Remember way up thread when I was being harangued for claiming there are still significant errors in the global warming climate models?

Here's just one good bit of evidence as to why the climate models are off:

Researchers say that the world has seriously underestimated the amount of heat soaked up by our oceans over the past 25 years. Their study suggests that the seas have absorbed 60% more than previously thought.

Taking a single, recently published, study as evidence that decades of work by hundreds of people all over the world has been wrong seldom ends well. Though it doesn't usually fall apart THIS quickly...

Scientists acknowledge key errors in study of how fast the oceans are warming

For the record, observed warming has been within the margin of error projected by climate models created 30+ years ago. Ergo, there either haven't been any "huge errors" or they have somehow cancelled each other out. Given the improvements to climate models in the interim, which have primarily consisted of whittling down uncertainty ranges and incorporating more nuanced details rather than correcting major false assumptions, the former seems FAR more likely.


Irontruth wrote:
Actually, I can argue it really easily. On some types of habitats, Germany has lost upwards of 80-90% of what remained since the 1960s.
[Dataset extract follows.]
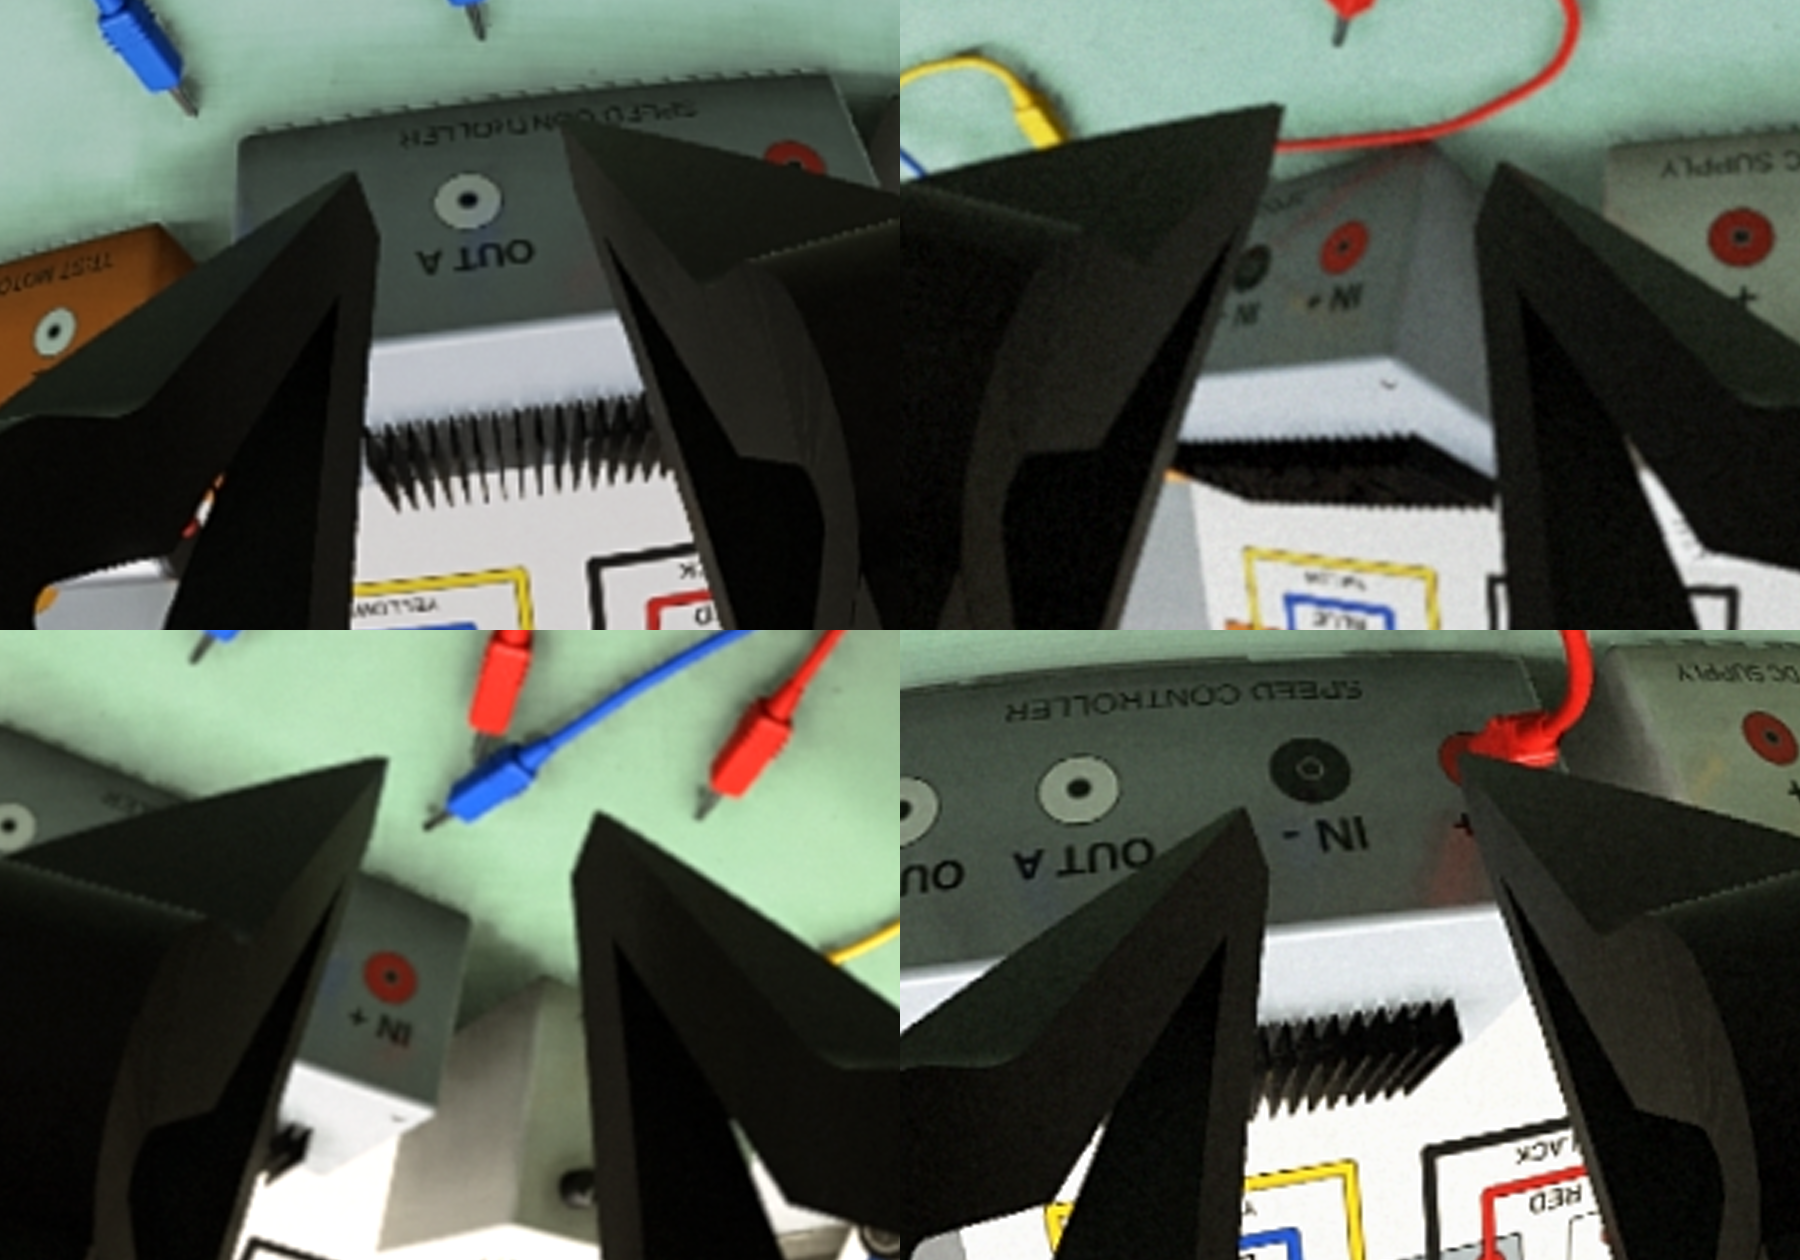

Better management of forests in the past 20 years will yield benefits in the coming decades, but there are large swathes of wet and mesic meadows that have been reduced to almost nothing.

Ignoring the unduly harsh scatological reference, the insect studies are showing incredibly steep declines in just the last 20-25 years, not half a century ago+.

Habitat fragmentation doesn't help but petrochemical use is the prime bugbear here.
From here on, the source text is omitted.